Schlechter hingegen läuft es, wenn dem Körper diese notwendigen Ruhephasen nicht zur Verfügung stehen. Folgt einem stressauslösenden Ereignis sofort das nächste, bleibt der Körper in ständiger Alarmbereitschaft. Mit der Zeit gewöhnt sich der Körper daran – und „beschließt“ gewissermaßen, dass diese ständige Alarmbereitschaft von nun an der Normalzustand ist. Er passt sich einem höheren Stressniveau an. Das hat allerdings einen entscheidenden Nachteil: Unser Stressbewältigungssystem ist nicht auf Dauerbetrieb ausgelegt. Welche Folgen wiederkehrender und anhaltender Stress für uns haben kann, veranschaulicht sehr treffend das „Hormontopfmodell“ von Vera F. Birkenbihl. Sie nennt das selbst ein absurdes, doch hilfreiches Denkmodell. Stellen Sie sich vor, das Adrenalin, das Sie während jeder Stressreaktion produzieren (und noch ein paar andere „Kampfhormone“ mehr), sammelt sich in einem Messbecher irgendwo in Ihrer Magengrube. Jeder kleine Stressfaktor lasst den Pegelstand ein wenig weiter anwachsen, größere Stresserlebnisse entsprechend schneller.
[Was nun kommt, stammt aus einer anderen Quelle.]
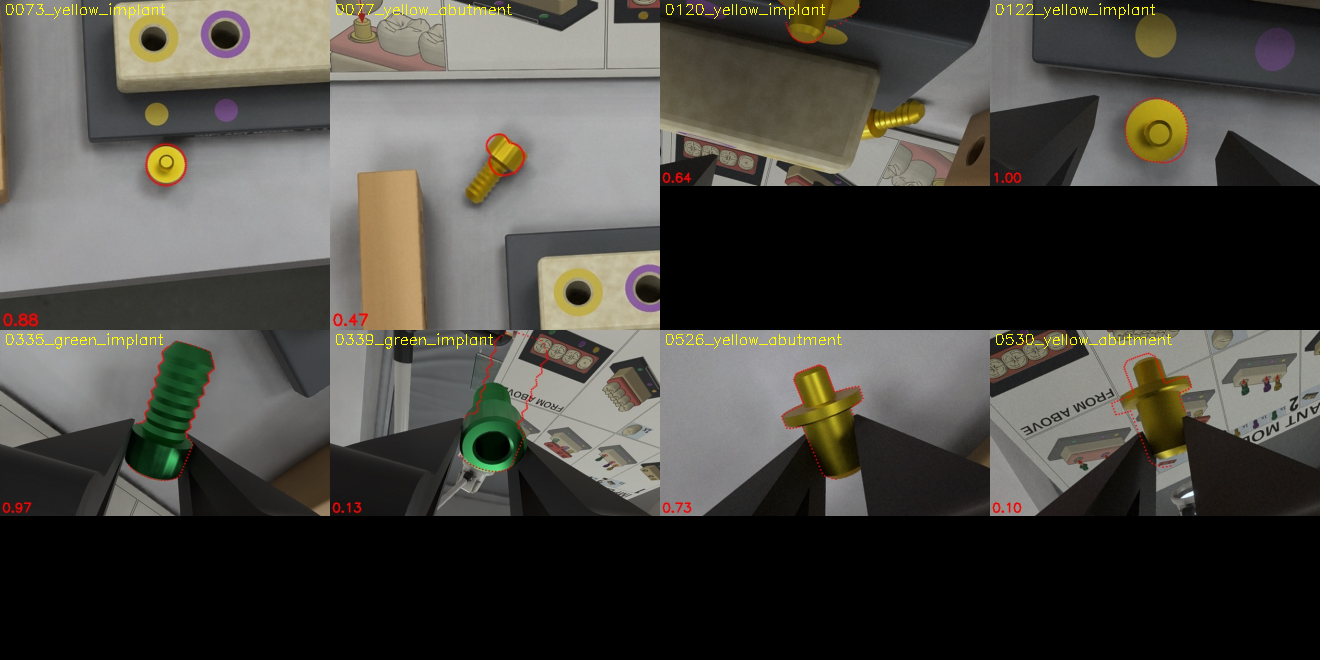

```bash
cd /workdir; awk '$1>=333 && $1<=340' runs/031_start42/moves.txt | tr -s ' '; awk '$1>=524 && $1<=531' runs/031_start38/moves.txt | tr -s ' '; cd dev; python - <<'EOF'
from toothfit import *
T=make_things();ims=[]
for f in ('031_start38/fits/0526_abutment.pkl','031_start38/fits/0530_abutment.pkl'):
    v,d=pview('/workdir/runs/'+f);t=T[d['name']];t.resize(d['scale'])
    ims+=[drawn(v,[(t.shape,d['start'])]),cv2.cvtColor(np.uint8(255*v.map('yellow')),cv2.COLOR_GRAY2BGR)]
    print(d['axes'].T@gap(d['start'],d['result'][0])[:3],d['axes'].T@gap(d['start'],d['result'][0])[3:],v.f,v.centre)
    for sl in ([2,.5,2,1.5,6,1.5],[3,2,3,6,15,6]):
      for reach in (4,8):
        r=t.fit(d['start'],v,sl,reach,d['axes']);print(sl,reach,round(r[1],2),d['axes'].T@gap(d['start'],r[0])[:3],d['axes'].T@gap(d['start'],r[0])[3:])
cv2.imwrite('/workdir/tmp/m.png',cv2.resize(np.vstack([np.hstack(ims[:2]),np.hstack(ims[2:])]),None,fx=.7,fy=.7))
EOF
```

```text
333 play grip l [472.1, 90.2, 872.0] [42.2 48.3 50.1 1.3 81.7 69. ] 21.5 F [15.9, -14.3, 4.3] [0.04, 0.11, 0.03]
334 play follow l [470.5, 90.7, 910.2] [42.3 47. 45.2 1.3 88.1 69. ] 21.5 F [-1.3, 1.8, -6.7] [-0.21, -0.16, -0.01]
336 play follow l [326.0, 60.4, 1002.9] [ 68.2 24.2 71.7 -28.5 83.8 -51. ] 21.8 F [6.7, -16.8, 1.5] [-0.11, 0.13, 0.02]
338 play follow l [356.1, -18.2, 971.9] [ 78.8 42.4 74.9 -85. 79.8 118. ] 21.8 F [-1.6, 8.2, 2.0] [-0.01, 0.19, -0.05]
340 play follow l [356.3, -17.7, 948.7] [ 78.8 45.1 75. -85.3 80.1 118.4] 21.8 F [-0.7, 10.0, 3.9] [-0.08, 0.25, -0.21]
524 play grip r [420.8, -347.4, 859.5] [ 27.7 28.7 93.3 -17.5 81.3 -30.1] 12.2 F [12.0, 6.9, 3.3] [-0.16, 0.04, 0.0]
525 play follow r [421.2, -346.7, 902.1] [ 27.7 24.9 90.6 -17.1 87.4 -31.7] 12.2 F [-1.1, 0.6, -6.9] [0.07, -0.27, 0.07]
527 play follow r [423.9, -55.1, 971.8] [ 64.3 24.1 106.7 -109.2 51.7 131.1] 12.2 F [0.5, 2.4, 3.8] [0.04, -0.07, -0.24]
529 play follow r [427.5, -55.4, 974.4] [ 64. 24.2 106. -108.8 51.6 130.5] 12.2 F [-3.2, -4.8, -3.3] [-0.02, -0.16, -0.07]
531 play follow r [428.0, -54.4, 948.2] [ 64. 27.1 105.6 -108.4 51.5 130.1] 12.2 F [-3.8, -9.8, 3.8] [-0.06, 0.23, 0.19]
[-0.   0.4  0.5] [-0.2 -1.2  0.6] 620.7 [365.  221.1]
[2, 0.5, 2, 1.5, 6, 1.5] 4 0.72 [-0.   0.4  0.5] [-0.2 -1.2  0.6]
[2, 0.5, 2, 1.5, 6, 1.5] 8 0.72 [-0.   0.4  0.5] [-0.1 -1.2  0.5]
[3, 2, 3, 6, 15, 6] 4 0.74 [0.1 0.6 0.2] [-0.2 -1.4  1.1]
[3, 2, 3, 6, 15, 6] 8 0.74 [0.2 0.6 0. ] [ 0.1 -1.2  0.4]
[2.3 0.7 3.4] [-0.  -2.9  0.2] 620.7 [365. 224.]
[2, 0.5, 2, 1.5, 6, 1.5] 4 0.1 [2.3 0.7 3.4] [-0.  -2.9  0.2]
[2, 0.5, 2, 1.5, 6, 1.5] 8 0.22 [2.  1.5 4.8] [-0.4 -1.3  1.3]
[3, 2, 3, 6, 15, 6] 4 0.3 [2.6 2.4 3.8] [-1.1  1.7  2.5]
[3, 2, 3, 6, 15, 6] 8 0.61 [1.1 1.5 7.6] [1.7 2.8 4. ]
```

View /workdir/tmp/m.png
Das alles ist an sich kein großes Problem, denn es gibt einen Abfluss: Am Boden des Bechers finden sich ein paar kleine Löcher, durch die alle Kampfhormone versickern; langsam, aber stetig. Allerdings gibt es kein Regulierungsventil für die Abflussgeschwindigkeit – die ist fix. Bedenklich wird die Situation deshalb dann, wenn mehr Adrenalin hinzukommt, als unten wieder entweichen kann. Das kann unangenehme Konsequenzen haben.
- Je mehr Adrenalin im Topf ist, desto schlechter wird die Wahrnehmung. Sie bekommen gewissermaßen die getrübte Brille des Pessimisten aufgesetzt, nehmen die Dinge viel negativer wahr, als sie eigentlich sind, und produzieren dann noch mehr Kampfhormone.
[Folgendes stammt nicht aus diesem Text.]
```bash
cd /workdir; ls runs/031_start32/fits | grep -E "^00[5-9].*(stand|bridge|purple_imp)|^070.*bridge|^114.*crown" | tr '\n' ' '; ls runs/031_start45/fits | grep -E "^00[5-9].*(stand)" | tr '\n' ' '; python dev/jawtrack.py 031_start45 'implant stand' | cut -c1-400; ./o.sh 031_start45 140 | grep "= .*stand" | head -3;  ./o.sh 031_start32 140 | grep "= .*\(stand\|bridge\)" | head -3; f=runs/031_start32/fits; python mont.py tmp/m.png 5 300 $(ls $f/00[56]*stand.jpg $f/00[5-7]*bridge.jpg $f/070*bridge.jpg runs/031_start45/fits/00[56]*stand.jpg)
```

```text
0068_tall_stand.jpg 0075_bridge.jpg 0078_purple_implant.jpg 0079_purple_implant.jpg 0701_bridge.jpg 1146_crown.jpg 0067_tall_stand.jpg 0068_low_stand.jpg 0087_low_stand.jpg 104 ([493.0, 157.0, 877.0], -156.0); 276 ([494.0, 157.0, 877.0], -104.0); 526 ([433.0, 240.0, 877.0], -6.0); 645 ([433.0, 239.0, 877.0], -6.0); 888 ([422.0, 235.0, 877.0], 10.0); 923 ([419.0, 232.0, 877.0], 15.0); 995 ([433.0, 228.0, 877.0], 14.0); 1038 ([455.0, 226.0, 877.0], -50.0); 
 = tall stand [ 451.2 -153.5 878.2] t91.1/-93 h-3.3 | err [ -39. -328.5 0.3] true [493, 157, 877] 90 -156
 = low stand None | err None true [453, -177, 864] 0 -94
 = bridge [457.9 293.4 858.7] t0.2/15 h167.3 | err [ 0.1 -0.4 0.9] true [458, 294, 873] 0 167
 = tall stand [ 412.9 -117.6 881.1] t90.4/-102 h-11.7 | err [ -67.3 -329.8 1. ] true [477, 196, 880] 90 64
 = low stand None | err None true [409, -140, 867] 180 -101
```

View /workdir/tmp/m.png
- Wenn der Topf dann langsam voll und voller wird, zieht er Sie immer weiter hinab in diesen Strudel. Das Adrenalin blockiert das Denkvermögen – das wurde schon oben bei der Stressreaktion dargestellt.
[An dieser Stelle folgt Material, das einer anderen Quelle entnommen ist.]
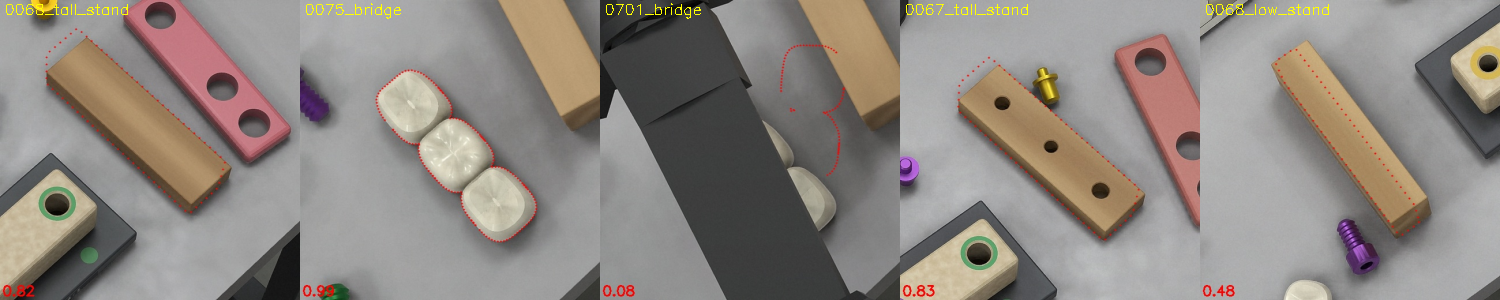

- Mit der Zeit allerdings wird es richtig problematisch, und zwar dann, wenn wir dauerhaft im Stress sind. Denn Dauerstress führt zu „Abnutzungserscheinungen“ im Körper. Er schwächt das Immunsystem, erhöhte Blutdruck- und Blutfettwerte steigern das Risiko für Herzinfarkt und Schlaganfall, auf Dauer sinken Gedächtnis- und Konzentrationsleistung, ganz allgemein nehmen Kreativität und Leistungsfähigkeit ab und die Gefahr von ernsthaften psychischen Erkrankungen, wie depressive Zustände oder Burnout-Syndrom, wächst.
Hilfreiche Anti-Stressstrategien
Es gilt also, dem Stress zu entkommen – aber wie? Gefährlich und destabilisierend ist Dauerstress ja vor allem wegen des erhöhten Adrenalinspiegels, denn er ist es vor allem, der zu typischen Stresskrankheiten wie Herz- oder Magenproblemen führt. Effektives Stressmanagement setzt daher – bildlich gesprochen – an einer Senkung dieses Adrenalinspiegels an – man könnte auch sagen: Es gilt, den Pegelstand im Hormontopf im Auge zu behalten. Drei Strategien haben sich bewährt:
- Stress VERhindern, vor allem durch eine genaue Analyse der Faktoren, die einen immer wieder in Stress bringen. Mit gezielten Maßnahmen, insbesondere einer guten Planung, lassen sich diese Faktoren zumindest teilweise vermeiden.
- Stress VERbrennen durch körperliche Aktivität, insbesondere Sport.
- Stress VERdünnen durch Aktivierung des körpereigenen Belohnungssystems.